João Faria

Personal information
- Full name: João Carlos Silva Faria
- Date of birth: 12 July 1990 (age 36)
- Place of birth: Barcelos, Portugal
- Height: 1.85 m (6 ft 1 in)
- Position: Centre-back

Team information
- Current team: Vianense
- Number: 12

Youth career
- 2000–2009: Gil Vicente

Senior career*
- Years: Team / Apps / (Gls)
- 2009–2011: Ribeirão / 47 / (1)
- 2011–2012: Varzim / 32 / (7)
- 2012–2013: Benfica B / 1 / (0)
- 2013: Salamanca / 3 / (0)
- 2013–2015: Ribeirão / 9 / (0)
- 2015–2016: Vilaverdense / 25 / (4)
- 2016–2017: Merelinense / 33 / (6)
- 2017–2018: Famalicão / 35 / (1)
- 2018–2020: Vizela / 45 / (1)
- 2020–2021: Trofense / 29 / (1)
- 2022: Oliveirense / 12 / (2)
- 2022–2023: Varzim / 27 / (1)
- 2023–2024: Dumiense / 22 / (2)
- 2025: Vilaverdense / 14 / (1)
- 2025–: Vianense / 27 / (1)

International career
- 2010: Portugal U20 / 4 / (0)
- 2011: Portugal U21 / 2 / (0)

= João Faria =

Portuguese footballer

João Carlos Silva Faria (born 12 July 1990) is a Portuguese professional footballer who plays as a centre-back for Liga 3 club Vianense.

He played 47 games in Portugal's second tier for Benfica B, Famalicão and Trofense, but spent most of his career at a lower level, winning the third division with Varzim in 2012 and Trofense in 2021.

==Club career==
Born in Barcelos, Faria spent his first three years as a senior in the third division, with G.D. Ribeirão (two seasons) and Varzim SC. In the summer of 2012 he signed with S.L. Benfica, being assigned to the reserve team in the Segunda Liga.

Faria made his debut as a professional on 26 August 2012, appearing in a 2–1 away loss against Associação Naval 1º de Maio. On 28 January of the following year he moved to Spain, agreeing to a three-and-a-half-year contract with Segunda División B club UD Salamanca.

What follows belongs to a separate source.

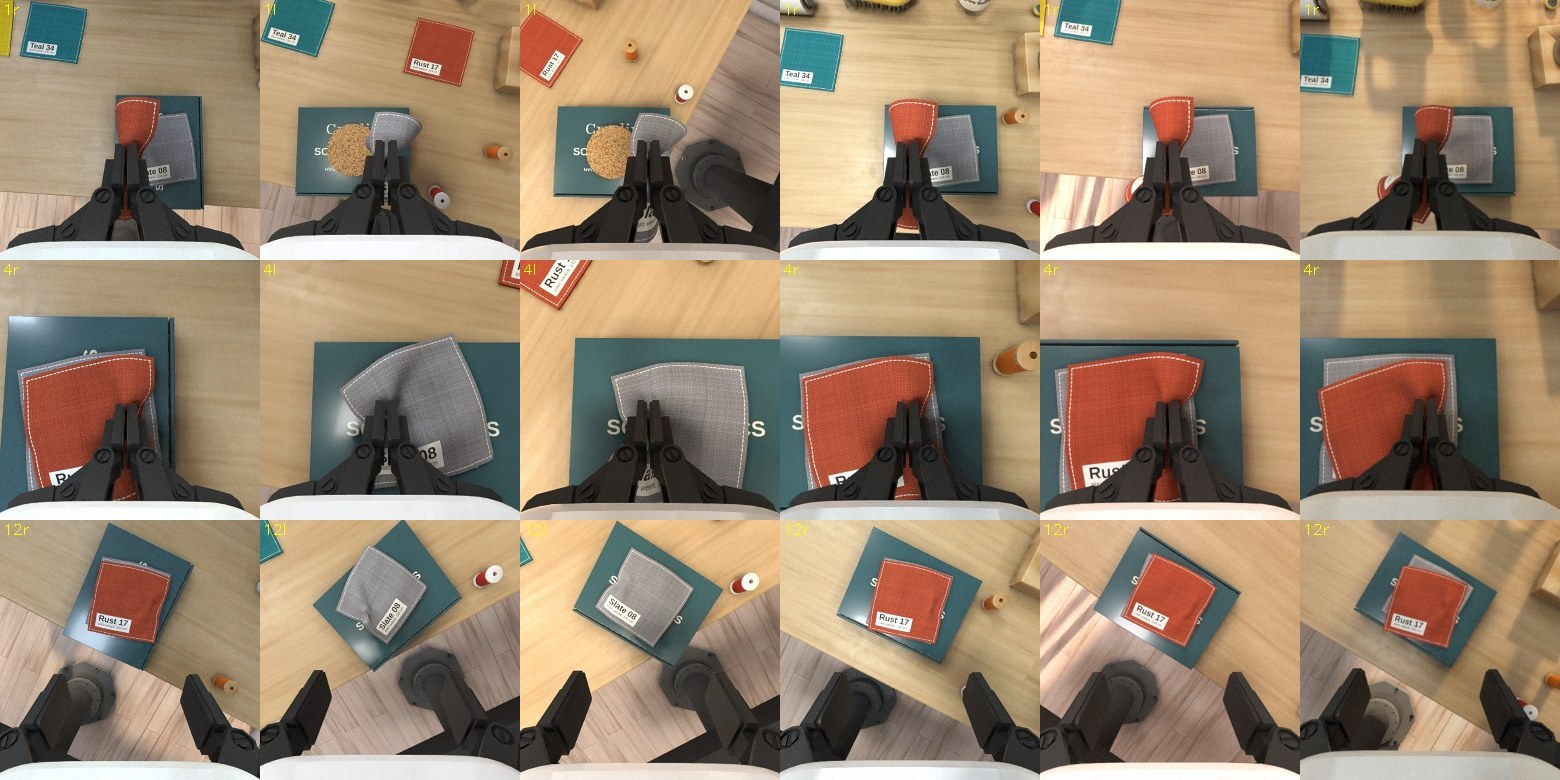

Having played only three games in Spain, Faria returned to Portugal in the summer of 2013 to play in the third tier with Ribeirão, Vilaverdense FC and Merelinense FC. In June 2017 he stepped back up to division two on a two-year deal at F.C. Famalicão. He scored his one goal at the level on 25 November, opening a 6–0 home win over Sporting CP B.

After two years with F.C. Vizela, Faria joined fellow third-tier side C.D. Trofense on 17 May 2020. He won the league title in his first season, and scored the equaliser on 23 August 2021 as they came from behind to defeat F.C. Penafiel 2–1 at home near the start of the new campaign.

On 31 January 2022, Faria signed for U.D. Oliveirense of Liga 3. The season ended in promotion, despite a penalty shootout loss to S.C.U. Torreense in the final.

Faria remained in the third division, returning to Varzim after a decade away on 22 June 2022. On 16 October, at his hometown's Estádio Cidade de Barcelos, he scored the only goal of a victory over Sporting CP in the third round of the Taça de Portugal.

==International career==
Faria earned six caps for Portugal at under-20 and under-21 level, all in friendly matches on home soil. The first was on 28 January 2010 in a 2–2 draw with China in Óbidos, and the last was on 25 March 2011 in a 2–0 win against the Republic of Ireland.